Никакого перекрестного допроса с пристрастием? Даже брови не приподняла недоверчиво? Неужели обман прошел так легко?
Нет, что-то тут не так, в этом отсутствии подозрительности чувствуется что-то странное, совсем не свойственное Линде. И, шагая рядом с женой в сторону кольца на Красном этаже, Гордон замечает, что лучистое свечение ее лица, которое он сперва принял за отраженный свет из «Осветительных приборов», не покинуло Линду, хотя они давно удалились от того отдела. Значит, это мерцание исходит от нее самой. И движения у нее не такие резкие, как всегда. Она уже не шагает быстрыми, решительными шагами, – нет, она ступает медлительно и грациозно. Да и голос, кажется, утратил привычную колкость.
Гордон не в силах понять, что же произвело такую разительную перемену в его жене. Фирменный пакетик означает, что она что-то купила, но не могла же одна покупка так ее изменить. Быть может, на некоторых покупателей этот магазин оказывает успокоительное действие?
Они выходят на кольцо, залитое ярким солнечным светом, отражающимся от белого мраморного пола. Воздух, очищаемый зелеными легкими Зверинца, здесь заметно свежее и животворнее мертвого, кондиционированного воздуха в торговых отделах, он пропитан запахами еды, доносящимися из киосков и кафе. Полюбовавшись, как положено, несколько минут Зверинцем, Гордон спрашивает у Линды, что бы ей хотелось съесть, и та ошарашивает его, предложив выбрать самому.
Наиболее дешевой едой из всего, что тут имеется, оказывается китайская лапша, и Гордон осторожно предлагает лапшу. Линда отвечает, что китайская лапша – очень даже неплохо, и вручает Гордону карточку. И вот Гордон Триветт делает свою первую покупку в «Днях»: две порции куриного чоу-мейна, плюс пластиковые палочки за отдельную плату.
Они несут свои картонные тарелочки с чоу-мейном к ближайшей свободной скамейке и, усевшись рядом, принимаются за еду, время от времени поглядывая на радужные ярусы атриума.
– Кажется, будто мы внутри какого-то большущего дутого пирога, – бормочет Гордон, приготовившись услышать от Линды, что он сморозил глупость, но она только кивает.
Очень странно.
– Так что же ты купила? – интересуется он, показывая на фирменный пакетик.
– Посмотри сам.
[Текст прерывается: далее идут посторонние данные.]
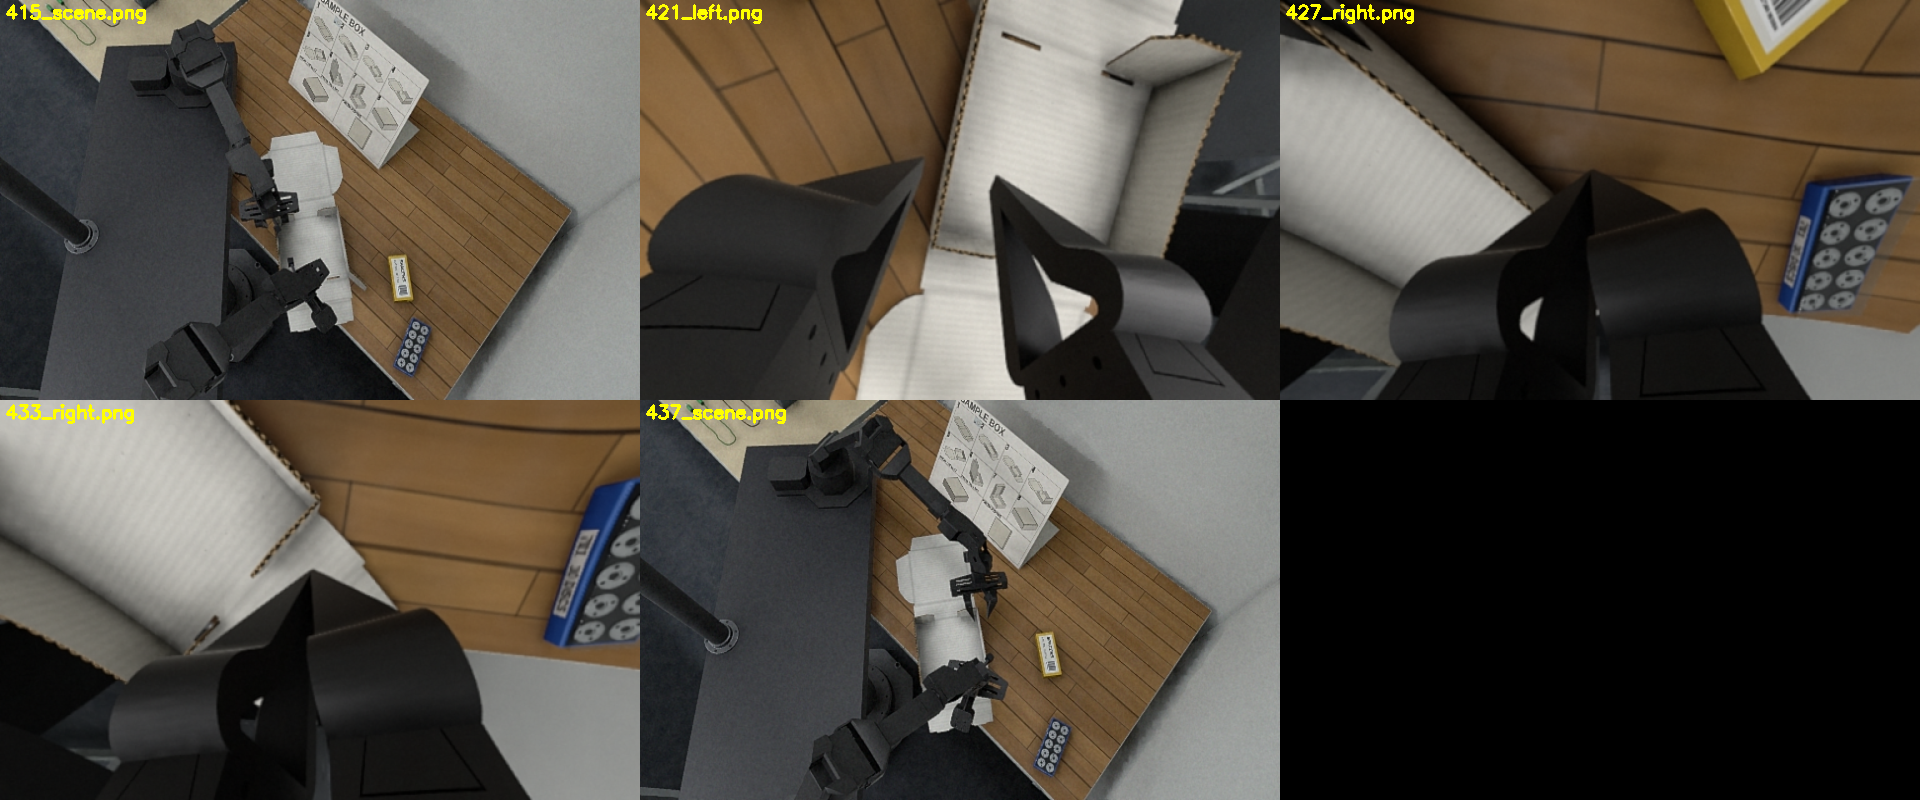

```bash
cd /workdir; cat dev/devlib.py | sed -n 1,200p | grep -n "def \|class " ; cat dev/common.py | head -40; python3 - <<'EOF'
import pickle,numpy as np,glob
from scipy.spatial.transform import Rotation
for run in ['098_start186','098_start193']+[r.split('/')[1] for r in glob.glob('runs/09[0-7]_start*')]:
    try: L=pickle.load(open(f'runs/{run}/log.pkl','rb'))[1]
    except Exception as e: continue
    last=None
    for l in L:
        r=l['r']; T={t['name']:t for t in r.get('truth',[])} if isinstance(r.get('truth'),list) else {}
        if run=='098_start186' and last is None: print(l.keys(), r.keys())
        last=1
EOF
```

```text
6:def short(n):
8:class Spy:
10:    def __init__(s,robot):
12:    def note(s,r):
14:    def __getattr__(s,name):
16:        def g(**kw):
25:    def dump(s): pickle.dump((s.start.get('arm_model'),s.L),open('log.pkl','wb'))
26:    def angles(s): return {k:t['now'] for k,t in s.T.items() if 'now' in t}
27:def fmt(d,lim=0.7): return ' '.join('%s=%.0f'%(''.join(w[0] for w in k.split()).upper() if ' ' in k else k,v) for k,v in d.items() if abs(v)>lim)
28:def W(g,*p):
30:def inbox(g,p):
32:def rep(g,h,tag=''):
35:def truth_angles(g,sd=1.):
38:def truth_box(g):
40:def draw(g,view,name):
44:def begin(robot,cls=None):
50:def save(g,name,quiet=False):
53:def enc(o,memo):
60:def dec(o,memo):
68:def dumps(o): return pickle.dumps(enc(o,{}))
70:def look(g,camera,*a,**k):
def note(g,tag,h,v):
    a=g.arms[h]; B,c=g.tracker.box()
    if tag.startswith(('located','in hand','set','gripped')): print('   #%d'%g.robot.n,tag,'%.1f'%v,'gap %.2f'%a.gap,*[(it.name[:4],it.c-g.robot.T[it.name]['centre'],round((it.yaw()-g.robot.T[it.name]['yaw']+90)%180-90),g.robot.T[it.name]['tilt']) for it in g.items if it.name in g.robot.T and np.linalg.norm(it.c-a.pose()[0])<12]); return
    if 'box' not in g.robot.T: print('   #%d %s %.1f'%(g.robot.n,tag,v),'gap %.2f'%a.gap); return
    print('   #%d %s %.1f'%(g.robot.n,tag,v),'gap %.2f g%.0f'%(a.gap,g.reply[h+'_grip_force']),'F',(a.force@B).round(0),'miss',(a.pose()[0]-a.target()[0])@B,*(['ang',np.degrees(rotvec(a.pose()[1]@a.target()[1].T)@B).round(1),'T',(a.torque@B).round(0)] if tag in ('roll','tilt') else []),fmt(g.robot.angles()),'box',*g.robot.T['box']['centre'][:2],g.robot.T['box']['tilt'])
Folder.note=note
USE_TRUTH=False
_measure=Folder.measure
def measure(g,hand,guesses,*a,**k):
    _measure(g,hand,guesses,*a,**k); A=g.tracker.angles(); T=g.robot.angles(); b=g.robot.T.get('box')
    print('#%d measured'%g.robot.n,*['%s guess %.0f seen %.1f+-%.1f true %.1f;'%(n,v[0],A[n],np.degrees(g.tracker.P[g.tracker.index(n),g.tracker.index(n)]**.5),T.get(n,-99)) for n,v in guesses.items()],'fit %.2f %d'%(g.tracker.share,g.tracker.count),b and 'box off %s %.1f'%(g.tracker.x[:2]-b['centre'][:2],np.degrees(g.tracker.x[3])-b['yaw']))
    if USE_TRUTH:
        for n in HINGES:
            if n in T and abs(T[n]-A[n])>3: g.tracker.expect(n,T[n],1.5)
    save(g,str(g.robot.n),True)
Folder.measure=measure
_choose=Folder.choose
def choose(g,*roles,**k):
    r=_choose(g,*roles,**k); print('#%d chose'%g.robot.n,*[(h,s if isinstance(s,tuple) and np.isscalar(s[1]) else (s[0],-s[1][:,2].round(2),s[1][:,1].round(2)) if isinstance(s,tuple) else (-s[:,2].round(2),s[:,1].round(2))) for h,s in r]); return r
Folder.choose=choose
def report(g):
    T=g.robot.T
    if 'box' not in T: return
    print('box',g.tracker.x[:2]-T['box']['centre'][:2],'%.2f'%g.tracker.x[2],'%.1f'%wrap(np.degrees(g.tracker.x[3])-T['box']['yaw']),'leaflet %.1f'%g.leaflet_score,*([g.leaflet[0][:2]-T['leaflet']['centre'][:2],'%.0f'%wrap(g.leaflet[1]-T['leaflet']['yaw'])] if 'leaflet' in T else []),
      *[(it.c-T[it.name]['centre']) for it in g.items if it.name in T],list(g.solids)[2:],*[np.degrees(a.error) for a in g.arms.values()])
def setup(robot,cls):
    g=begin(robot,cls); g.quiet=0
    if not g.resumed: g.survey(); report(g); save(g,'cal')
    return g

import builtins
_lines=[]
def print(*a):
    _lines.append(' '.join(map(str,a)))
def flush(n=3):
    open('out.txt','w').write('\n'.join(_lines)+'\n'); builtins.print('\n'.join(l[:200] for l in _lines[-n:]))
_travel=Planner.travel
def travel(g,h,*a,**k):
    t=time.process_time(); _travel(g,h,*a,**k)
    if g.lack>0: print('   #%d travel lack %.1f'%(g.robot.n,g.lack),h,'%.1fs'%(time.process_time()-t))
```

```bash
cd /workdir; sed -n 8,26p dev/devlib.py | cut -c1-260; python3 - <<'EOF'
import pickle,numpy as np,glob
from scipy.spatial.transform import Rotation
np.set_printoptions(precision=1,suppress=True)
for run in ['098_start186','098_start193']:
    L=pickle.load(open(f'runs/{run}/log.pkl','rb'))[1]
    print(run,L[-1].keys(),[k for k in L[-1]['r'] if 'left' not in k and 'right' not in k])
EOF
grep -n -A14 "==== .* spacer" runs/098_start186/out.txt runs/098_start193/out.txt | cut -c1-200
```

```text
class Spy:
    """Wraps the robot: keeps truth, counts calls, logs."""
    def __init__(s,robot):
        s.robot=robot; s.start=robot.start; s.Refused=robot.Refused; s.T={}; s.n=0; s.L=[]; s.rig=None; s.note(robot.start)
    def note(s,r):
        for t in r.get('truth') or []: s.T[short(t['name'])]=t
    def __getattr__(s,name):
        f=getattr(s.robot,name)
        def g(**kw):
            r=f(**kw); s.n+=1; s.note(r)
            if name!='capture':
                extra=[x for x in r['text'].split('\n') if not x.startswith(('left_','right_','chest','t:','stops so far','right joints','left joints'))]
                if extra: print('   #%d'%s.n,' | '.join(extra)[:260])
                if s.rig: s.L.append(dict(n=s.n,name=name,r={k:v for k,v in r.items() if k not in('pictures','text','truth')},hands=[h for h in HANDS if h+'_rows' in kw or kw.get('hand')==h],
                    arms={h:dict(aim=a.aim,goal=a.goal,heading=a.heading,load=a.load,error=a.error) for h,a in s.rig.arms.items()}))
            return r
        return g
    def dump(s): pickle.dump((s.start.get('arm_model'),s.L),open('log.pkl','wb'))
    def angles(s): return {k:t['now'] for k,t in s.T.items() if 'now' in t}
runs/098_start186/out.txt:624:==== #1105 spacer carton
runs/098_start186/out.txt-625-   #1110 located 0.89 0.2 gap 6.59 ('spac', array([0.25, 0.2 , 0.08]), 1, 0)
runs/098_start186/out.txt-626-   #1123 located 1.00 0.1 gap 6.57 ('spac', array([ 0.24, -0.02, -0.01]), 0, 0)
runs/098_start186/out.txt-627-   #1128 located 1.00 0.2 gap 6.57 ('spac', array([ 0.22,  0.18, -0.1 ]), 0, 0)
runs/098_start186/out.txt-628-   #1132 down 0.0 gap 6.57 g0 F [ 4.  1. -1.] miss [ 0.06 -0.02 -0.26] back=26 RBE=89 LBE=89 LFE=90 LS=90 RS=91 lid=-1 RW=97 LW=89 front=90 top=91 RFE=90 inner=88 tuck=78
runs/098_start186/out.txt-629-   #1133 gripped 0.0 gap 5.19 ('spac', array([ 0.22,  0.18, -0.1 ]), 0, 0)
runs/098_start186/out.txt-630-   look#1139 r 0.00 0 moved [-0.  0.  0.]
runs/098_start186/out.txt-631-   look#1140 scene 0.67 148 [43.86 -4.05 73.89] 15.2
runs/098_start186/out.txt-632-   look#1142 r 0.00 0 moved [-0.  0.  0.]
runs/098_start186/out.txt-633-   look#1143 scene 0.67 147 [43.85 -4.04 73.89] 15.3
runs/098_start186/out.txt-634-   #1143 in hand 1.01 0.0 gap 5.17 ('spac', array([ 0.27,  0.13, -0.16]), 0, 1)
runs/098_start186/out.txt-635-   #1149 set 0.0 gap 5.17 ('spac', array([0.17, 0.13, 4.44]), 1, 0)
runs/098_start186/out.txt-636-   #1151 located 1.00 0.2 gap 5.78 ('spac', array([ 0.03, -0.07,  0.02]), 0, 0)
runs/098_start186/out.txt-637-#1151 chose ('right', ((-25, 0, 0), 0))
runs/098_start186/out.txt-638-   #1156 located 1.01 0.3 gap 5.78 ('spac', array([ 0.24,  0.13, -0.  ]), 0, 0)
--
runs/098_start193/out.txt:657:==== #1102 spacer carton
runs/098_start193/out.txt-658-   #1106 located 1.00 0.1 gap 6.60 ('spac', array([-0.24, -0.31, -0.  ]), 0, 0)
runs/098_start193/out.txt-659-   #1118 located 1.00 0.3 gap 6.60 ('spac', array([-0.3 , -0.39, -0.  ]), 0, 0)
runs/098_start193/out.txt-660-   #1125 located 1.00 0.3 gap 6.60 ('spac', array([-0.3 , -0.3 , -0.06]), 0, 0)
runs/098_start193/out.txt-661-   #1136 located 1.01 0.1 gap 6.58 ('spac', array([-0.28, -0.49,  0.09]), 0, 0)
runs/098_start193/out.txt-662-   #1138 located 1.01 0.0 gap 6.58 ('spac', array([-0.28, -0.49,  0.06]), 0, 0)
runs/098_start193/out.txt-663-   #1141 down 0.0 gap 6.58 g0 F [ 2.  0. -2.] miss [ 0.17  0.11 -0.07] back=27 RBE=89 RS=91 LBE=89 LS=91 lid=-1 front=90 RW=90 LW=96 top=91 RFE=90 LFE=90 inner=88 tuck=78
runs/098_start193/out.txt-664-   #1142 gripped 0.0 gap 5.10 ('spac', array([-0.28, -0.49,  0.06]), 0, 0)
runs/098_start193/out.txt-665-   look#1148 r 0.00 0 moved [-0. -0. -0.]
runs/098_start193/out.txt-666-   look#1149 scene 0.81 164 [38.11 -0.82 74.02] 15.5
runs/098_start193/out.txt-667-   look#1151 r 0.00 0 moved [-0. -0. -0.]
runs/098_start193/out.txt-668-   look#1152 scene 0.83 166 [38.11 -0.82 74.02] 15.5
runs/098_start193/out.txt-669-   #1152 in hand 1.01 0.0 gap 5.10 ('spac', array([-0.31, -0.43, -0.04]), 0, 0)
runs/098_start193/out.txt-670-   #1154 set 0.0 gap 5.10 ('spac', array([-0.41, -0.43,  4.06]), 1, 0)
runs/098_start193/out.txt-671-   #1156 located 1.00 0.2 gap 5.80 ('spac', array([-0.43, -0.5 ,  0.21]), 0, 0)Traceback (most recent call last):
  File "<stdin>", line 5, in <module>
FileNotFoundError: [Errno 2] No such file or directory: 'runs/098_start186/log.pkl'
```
Это подарок тебе.
– Подарок? – Гордон откладывает палочки, вытирает пальцы о бумажную салфетку (она тоже – за отдельную плату), раскрывает пакет и заглядывает внутрь.
– Там была молниеносная распродажа, – говорит Линда. – И я оказалась в самой гуще.
Гордон запускает руку в пакет и, достав все четыре галстука, выкладывает их в ряду себя на бедре.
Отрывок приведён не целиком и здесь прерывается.